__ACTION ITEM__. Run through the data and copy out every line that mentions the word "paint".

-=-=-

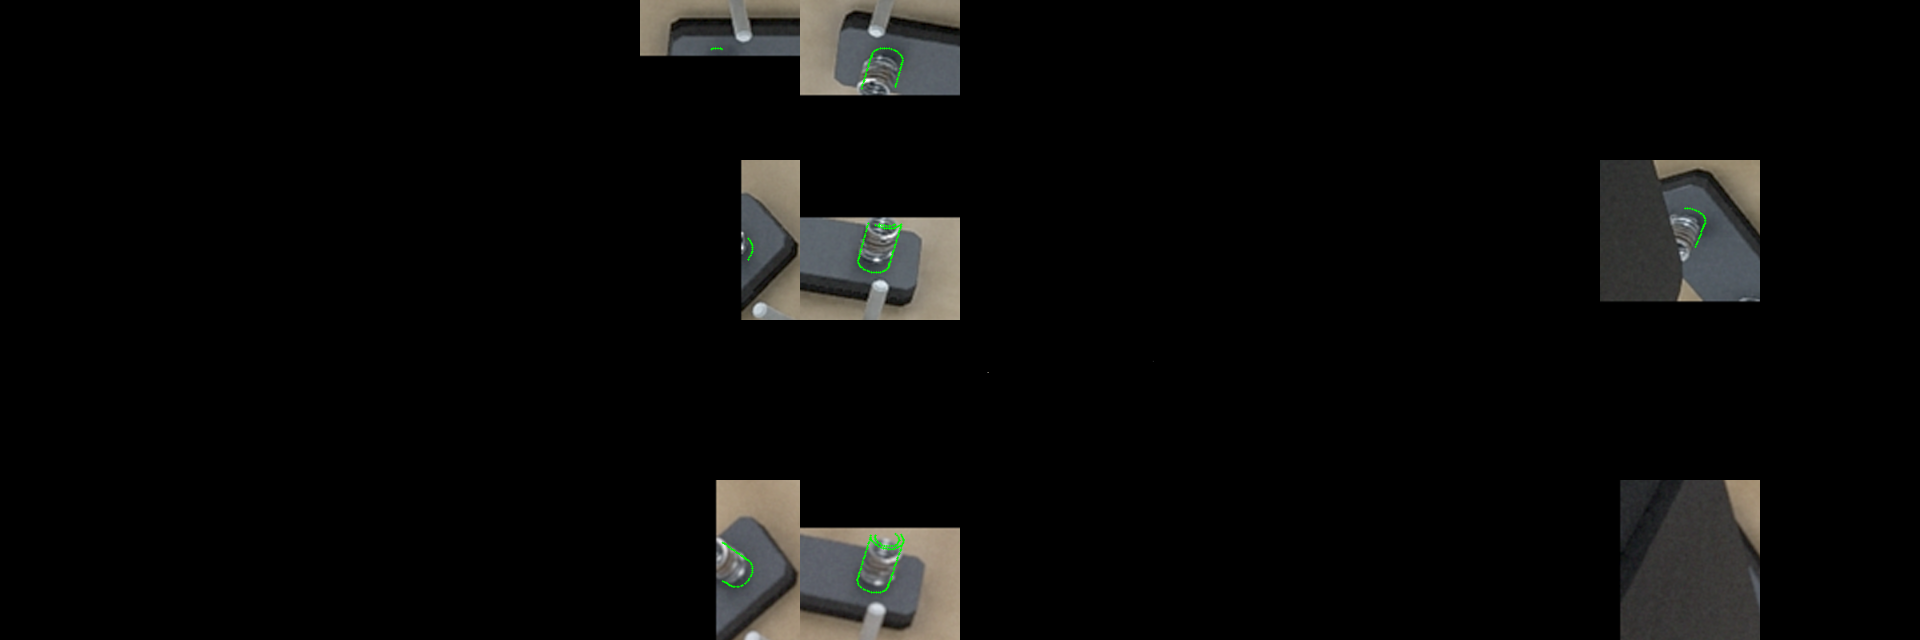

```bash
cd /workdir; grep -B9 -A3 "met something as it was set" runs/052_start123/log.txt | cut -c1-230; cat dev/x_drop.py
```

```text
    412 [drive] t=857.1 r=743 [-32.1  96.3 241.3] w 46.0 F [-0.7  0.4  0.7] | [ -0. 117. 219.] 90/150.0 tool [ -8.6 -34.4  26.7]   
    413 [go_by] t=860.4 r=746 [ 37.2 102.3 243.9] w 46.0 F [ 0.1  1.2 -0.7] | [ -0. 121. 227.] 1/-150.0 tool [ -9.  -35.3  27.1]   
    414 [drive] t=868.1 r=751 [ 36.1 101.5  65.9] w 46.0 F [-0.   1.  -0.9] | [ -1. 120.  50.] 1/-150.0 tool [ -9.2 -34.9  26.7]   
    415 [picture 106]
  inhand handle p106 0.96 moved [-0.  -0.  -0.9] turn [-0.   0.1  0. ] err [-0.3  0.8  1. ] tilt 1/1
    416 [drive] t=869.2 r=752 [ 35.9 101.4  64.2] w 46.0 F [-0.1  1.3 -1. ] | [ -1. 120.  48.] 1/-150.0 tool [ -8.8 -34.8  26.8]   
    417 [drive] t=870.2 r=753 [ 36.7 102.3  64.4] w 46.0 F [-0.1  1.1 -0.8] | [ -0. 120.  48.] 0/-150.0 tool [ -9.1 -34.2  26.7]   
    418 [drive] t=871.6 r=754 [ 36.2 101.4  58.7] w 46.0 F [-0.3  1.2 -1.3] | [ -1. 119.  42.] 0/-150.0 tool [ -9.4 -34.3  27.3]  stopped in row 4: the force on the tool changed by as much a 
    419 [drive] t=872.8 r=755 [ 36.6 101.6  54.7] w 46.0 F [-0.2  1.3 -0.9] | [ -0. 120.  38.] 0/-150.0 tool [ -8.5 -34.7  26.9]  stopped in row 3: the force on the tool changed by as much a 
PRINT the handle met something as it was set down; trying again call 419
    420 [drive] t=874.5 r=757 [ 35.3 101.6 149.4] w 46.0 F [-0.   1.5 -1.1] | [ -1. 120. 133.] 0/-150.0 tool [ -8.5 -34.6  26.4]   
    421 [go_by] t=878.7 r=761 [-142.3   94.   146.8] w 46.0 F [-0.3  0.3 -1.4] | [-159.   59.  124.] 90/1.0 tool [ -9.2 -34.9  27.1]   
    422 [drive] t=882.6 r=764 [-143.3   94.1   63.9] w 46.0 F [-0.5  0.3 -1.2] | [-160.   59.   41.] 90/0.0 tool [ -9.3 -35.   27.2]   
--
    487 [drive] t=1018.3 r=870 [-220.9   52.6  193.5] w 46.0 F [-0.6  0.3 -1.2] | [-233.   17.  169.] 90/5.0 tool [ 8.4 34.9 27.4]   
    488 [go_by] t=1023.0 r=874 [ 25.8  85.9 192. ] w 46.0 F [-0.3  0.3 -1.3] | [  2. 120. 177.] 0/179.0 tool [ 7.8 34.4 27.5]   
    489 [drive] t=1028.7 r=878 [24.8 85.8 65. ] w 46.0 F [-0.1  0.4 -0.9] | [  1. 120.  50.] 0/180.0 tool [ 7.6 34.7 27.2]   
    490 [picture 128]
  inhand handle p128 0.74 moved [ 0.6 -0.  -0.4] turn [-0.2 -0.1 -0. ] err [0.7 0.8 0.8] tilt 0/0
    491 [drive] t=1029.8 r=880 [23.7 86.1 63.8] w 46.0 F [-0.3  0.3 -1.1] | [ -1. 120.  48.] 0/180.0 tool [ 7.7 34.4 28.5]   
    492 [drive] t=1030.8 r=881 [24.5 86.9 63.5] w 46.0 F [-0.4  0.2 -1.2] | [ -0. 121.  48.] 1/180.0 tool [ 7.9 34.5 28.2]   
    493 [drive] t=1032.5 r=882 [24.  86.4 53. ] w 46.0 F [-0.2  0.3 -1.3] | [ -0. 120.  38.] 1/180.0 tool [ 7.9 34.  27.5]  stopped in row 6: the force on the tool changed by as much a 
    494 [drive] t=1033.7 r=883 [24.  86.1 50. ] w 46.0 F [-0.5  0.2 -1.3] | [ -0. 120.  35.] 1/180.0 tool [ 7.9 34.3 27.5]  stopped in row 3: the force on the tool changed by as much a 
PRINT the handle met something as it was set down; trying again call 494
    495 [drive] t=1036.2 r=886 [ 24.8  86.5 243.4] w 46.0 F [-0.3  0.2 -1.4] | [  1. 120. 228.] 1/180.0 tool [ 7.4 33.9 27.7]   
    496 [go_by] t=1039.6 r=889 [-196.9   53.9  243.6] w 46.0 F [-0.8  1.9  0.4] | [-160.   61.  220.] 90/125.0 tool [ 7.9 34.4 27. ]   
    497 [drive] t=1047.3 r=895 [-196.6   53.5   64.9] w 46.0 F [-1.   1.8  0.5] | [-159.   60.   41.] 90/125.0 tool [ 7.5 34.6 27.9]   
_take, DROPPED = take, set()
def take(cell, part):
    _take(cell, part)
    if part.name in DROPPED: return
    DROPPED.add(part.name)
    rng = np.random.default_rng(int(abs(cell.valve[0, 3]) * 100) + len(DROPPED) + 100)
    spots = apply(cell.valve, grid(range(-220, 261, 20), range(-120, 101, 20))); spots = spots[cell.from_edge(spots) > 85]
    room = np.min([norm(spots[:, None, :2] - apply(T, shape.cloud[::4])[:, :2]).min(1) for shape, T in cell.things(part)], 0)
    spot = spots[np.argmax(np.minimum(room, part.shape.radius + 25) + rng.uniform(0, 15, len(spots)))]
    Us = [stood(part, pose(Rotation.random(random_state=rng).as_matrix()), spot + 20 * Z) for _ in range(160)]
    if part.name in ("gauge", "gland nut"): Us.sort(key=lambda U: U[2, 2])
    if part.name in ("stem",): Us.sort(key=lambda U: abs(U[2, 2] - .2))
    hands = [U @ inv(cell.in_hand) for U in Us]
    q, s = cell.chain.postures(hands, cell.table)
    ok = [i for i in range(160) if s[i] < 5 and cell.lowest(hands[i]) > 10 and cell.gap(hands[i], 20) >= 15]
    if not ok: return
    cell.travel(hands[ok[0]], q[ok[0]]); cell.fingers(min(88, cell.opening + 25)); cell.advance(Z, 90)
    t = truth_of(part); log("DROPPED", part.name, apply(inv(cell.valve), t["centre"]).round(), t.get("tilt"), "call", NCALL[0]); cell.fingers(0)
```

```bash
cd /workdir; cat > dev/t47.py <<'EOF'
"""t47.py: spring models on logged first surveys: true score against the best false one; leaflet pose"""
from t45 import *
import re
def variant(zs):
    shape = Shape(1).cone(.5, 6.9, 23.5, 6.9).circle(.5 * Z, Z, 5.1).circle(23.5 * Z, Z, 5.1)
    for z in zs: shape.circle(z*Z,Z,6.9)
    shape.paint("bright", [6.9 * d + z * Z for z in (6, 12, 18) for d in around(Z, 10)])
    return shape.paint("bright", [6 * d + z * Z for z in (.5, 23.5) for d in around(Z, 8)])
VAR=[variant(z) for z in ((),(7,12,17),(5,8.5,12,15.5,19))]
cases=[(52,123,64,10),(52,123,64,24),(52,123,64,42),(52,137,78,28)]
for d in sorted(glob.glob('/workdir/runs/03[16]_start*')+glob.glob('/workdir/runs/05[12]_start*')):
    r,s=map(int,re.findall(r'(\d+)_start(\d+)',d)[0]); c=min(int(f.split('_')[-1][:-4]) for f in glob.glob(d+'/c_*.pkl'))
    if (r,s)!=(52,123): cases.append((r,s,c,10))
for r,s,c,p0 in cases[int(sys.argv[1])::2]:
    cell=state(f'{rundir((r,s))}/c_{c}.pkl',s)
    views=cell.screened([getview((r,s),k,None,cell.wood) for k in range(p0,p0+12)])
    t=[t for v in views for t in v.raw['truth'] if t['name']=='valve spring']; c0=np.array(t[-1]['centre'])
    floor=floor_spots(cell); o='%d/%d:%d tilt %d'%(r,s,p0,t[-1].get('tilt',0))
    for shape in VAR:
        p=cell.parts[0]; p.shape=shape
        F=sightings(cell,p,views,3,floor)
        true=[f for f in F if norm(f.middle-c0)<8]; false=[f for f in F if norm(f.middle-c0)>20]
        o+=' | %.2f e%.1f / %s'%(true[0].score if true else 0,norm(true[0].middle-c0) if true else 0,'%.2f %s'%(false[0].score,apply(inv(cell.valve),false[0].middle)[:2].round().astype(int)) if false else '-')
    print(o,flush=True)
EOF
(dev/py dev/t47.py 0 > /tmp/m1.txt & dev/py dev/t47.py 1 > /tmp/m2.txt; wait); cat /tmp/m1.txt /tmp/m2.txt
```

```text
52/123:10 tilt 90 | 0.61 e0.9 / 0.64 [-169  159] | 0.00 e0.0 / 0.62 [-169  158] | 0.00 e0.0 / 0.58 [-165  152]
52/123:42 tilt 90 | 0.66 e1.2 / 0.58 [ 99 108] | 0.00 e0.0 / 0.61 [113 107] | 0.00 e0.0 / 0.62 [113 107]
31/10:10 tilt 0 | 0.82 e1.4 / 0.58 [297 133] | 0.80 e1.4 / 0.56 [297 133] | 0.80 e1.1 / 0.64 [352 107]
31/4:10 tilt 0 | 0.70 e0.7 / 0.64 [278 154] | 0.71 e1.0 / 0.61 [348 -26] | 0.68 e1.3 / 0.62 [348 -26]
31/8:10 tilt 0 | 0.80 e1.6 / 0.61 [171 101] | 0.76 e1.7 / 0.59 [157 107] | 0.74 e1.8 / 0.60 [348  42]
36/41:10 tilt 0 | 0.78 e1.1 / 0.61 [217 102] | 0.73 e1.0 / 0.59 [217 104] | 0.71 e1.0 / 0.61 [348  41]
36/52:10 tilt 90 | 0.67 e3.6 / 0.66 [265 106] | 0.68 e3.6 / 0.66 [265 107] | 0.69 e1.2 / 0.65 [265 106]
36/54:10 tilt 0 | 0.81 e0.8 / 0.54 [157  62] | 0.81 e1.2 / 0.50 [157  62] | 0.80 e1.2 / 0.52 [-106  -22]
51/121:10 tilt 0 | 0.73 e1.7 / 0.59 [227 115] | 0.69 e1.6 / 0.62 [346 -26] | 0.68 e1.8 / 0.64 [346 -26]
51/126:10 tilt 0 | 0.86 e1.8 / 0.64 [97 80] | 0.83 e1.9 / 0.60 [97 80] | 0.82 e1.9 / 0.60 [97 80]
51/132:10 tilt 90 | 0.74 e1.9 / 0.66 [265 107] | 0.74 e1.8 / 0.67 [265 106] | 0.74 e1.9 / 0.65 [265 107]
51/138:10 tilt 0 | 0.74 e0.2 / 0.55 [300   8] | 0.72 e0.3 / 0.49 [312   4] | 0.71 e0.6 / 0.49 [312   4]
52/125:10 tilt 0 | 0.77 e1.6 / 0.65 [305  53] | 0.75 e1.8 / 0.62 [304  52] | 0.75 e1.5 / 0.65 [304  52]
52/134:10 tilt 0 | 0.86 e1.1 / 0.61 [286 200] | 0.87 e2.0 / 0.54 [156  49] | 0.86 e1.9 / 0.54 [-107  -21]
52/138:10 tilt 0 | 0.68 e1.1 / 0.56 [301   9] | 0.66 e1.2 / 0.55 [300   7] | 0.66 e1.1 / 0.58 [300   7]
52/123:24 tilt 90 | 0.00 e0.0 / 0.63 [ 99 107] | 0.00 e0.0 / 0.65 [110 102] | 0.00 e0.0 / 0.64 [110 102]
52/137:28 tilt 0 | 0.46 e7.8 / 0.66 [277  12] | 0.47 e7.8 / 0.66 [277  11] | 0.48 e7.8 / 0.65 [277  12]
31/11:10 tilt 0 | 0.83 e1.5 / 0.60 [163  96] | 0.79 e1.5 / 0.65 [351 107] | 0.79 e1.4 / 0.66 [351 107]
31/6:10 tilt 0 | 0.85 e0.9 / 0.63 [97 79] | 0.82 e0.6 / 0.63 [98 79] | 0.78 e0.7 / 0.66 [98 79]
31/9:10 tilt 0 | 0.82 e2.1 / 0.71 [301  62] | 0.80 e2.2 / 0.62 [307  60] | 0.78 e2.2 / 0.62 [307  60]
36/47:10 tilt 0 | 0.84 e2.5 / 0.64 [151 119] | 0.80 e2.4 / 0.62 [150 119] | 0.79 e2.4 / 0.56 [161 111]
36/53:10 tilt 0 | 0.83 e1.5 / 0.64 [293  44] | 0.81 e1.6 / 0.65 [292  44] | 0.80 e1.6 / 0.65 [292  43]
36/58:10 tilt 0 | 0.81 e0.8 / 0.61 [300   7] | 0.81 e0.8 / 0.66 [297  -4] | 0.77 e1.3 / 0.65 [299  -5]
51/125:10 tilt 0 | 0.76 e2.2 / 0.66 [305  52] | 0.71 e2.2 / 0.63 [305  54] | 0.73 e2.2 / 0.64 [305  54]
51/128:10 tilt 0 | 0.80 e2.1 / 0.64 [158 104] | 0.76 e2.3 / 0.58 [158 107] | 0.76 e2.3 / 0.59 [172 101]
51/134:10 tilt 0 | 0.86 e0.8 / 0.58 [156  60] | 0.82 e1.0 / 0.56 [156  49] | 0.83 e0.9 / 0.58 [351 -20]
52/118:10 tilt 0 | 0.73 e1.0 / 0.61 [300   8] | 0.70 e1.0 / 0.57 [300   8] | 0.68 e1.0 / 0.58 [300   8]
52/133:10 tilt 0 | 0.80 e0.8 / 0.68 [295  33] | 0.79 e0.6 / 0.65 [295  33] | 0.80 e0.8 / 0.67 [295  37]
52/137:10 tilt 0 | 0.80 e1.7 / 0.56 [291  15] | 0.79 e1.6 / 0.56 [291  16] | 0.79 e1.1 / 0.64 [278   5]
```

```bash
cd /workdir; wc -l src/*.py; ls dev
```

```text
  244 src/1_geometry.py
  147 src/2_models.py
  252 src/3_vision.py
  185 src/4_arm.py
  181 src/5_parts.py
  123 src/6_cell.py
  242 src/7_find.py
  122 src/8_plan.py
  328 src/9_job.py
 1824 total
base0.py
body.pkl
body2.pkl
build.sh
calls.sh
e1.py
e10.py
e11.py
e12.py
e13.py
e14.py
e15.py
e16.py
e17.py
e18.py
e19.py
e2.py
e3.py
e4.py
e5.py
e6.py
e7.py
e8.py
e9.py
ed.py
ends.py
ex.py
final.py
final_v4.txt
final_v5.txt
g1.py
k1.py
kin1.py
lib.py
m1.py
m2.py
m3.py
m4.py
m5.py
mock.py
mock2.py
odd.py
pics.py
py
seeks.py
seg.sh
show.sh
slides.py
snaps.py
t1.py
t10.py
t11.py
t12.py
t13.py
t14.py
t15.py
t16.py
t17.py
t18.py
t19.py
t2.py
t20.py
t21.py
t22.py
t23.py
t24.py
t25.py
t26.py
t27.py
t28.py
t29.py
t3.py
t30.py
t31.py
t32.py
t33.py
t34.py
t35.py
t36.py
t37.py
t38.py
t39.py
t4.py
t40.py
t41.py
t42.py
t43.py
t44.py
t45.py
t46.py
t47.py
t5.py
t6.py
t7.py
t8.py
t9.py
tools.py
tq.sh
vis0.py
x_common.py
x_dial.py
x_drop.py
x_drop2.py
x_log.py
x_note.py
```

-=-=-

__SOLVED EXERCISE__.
    shape.paint("bright", [6.9 * d + z * Z for z in (6, 12, 18) for d in around(Z, 10)])
    return shape.paint("bright", [6 * d + z * Z for z in (.5, 23.5) for d in around(Z, 8)])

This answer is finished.